Wang Jiaxuan, You Jianyou, Yang Hui, Xia Zhongbin, Wu Xiangbin, Wu Moxin, Yin Xiaoping, Chen Zhiying
Department of Neurology, Affiliated Hospital of Jiujiang University, Jiujiang, Jiangxi, China.
Jiujiang Clinical Precision Medicine Research Center, Jiujiang, Jiangxi, China.
Front Neurol. 2025 Jun 25;16:1549057. doi: 10.3389/fneur.2025.1549057. eCollection 2025.
Acute ischemic stroke (AIS), a condition defined by a decrease in cerebral blood flow, is primarily treated through mechanical thrombectomy (MT) for blockages in major anterior circulation arteries. Approaches encompass stent retrieval, suction thrombectomy, or a combination of both. MT is increasingly recognized for its rapid revascularization, low hemorrhagic transformation (HT) rate, and extended therapeutic time window. Nonetheless, multiple risk factors lead to post-MT HT through different mechanisms, resulting in adverse outcomes such as increased mortality and morbidity. Therefore, assessing the relevant risks based on predictive models for post-MT HT is necessary. These predictive models incorporate a series of risk factors and conduct statistical analyses to generate corresponding assessment scales, which are then used to evaluate the risk of postoperative bleeding. As this is a rapidly developing field, there is still controversy over which model is more effective than another in improving clinical efficacy, and there is a lack of consensus on the comparison of these data. In this paper, we assess the accuracy of these predictive models using receiver operating characteristic (ROC) curves and the concordance C-index. Determining the most accurate predictive model for post-MT HT is crucial for improving the prediction of patient outcomes and for the development of tailored treatment plans, thereby enhancing clinical relevance and applicability.
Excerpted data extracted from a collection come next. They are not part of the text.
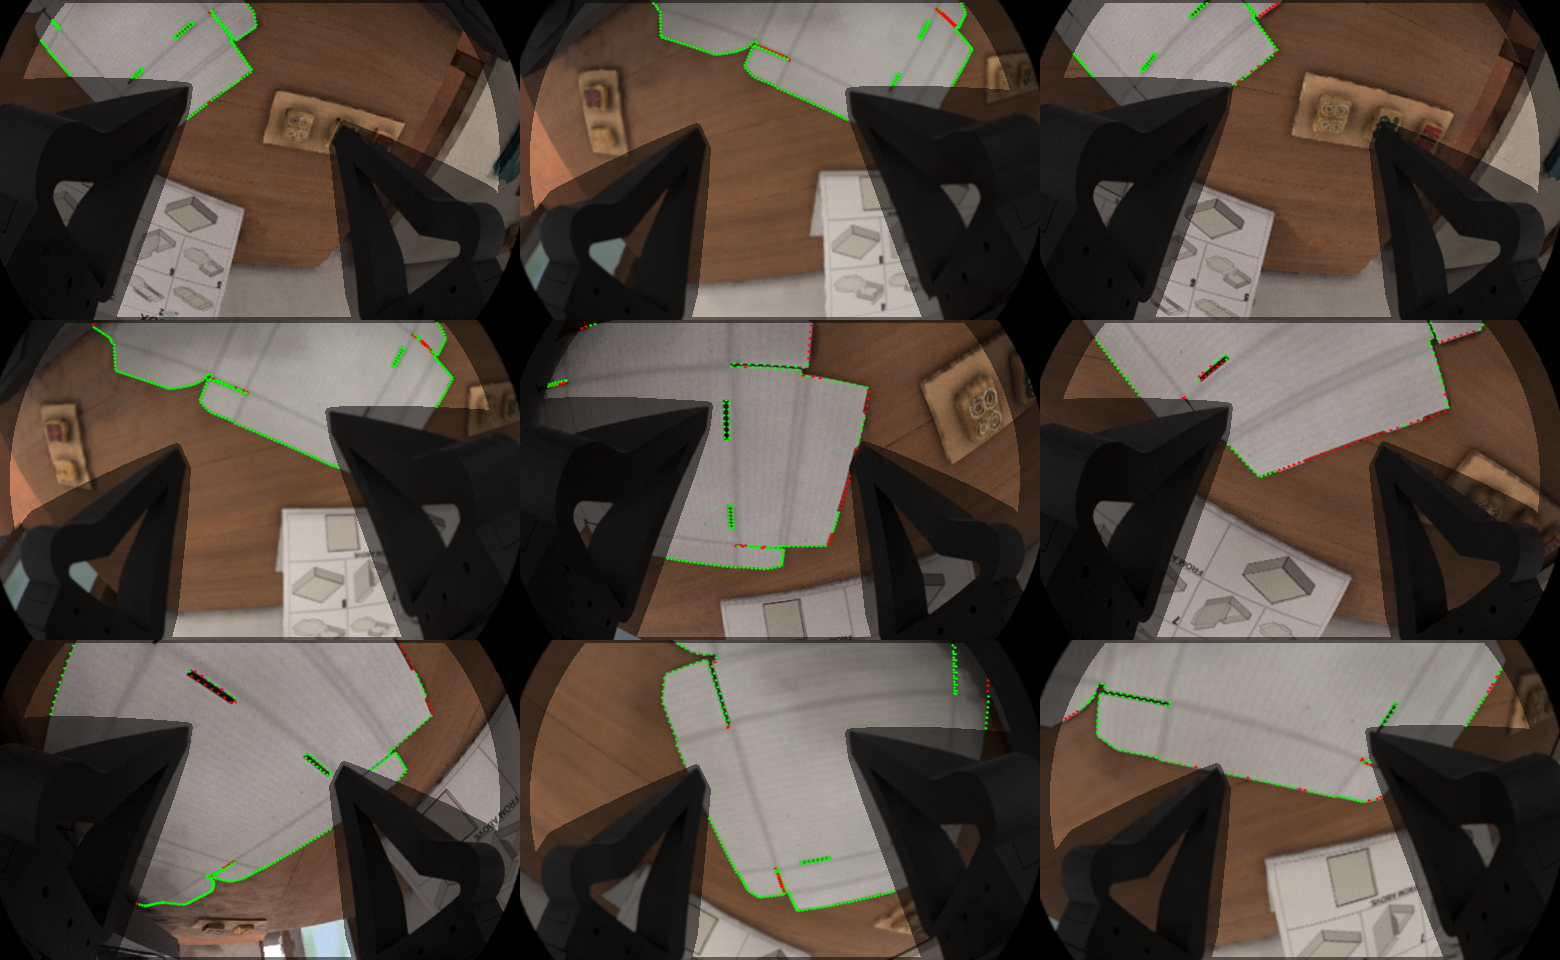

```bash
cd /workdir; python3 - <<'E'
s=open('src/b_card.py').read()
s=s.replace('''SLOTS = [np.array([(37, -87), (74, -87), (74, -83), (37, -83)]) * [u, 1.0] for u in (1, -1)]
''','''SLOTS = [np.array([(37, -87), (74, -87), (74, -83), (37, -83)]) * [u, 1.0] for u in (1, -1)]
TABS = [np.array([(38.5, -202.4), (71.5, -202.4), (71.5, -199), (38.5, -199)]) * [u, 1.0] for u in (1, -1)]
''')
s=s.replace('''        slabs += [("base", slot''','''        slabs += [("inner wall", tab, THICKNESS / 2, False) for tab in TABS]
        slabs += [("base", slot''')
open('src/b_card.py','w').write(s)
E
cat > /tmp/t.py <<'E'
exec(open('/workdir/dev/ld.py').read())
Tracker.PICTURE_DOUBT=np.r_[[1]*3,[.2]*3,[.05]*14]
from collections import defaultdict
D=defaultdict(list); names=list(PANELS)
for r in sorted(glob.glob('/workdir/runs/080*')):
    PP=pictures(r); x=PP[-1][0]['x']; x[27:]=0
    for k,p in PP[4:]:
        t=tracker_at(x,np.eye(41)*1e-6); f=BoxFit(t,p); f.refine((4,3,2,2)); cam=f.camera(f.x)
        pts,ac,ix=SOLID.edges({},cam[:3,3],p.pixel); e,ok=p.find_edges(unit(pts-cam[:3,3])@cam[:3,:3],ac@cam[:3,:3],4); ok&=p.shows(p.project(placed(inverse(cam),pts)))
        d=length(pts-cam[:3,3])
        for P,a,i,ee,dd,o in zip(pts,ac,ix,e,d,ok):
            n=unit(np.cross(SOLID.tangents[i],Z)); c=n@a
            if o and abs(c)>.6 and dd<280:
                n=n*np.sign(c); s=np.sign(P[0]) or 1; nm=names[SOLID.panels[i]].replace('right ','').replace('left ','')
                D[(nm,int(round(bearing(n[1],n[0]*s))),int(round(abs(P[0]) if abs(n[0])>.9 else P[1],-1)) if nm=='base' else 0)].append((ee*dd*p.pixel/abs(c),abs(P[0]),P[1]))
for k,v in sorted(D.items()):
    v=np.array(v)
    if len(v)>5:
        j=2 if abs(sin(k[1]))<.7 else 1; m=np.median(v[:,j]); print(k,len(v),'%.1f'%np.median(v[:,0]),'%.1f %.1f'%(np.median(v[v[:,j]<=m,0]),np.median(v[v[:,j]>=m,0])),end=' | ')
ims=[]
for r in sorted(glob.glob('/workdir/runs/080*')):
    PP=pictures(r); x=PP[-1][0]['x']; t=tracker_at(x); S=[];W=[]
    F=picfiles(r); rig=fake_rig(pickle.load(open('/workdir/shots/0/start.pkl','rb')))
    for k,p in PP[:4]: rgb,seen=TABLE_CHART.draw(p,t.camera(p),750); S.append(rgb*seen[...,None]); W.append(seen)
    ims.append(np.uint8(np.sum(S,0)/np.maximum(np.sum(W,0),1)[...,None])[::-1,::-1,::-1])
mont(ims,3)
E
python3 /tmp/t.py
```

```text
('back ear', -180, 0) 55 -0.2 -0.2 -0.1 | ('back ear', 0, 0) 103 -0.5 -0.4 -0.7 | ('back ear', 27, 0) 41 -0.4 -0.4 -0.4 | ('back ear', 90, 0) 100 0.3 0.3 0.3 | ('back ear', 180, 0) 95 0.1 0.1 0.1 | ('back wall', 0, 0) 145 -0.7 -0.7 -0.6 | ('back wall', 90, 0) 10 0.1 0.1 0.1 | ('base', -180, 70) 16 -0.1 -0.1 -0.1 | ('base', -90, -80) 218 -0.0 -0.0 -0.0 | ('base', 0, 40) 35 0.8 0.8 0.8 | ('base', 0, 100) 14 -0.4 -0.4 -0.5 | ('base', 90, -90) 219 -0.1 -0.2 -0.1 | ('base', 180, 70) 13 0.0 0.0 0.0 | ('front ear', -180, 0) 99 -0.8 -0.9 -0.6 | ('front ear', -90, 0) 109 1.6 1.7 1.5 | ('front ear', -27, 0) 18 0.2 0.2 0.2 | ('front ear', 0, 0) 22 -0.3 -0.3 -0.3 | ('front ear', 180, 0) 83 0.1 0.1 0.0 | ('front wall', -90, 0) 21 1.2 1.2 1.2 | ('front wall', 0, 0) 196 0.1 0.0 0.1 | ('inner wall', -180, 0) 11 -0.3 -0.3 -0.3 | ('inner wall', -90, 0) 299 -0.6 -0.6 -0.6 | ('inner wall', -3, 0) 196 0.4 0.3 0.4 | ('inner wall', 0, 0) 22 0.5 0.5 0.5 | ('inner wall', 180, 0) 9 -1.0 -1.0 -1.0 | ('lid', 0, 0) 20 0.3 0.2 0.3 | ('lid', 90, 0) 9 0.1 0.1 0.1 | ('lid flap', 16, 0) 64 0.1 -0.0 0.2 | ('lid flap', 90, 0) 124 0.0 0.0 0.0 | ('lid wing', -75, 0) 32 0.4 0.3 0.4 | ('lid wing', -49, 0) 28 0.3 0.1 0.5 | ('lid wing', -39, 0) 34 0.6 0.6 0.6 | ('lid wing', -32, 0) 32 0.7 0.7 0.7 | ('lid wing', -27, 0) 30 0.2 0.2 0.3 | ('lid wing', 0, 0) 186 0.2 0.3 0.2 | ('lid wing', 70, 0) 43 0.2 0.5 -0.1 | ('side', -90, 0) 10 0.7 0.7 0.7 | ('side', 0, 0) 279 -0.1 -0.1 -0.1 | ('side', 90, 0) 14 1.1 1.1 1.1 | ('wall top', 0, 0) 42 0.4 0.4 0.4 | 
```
急性缺血性卒中(AIS)是一种由脑血流量减少所定义的疾病,主要通过机械取栓术(MT)治疗大脑前循环主要动脉的堵塞。方法包括支架取栓、抽吸取栓或两者结合。MT因其快速再灌注、低出血转化(HT)率和延长的治疗时间窗而越来越受到认可。尽管如此,多种危险因素通过不同机制导致MT后HT,从而产生诸如死亡率和发病率增加等不良后果。因此,基于MT后HT的预测模型评估相关风险是必要的。这些预测模型纳入一系列危险因素并进行统计分析以生成相应的评估量表,然后用于评估术后出血风险。由于这是一个快速发展的领域,在改善临床疗效方面哪种模型比另一种更有效仍存在争议,并且在这些数据的比较上缺乏共识。在本文中,我们使用受试者工作特征(ROC)曲线和一致性C指数评估这些预测模型的准确性。确定MT后HT最准确的预测模型对于改善患者预后的预测以及制定个性化治疗方案至关重要,从而提高临床相关性和适用性。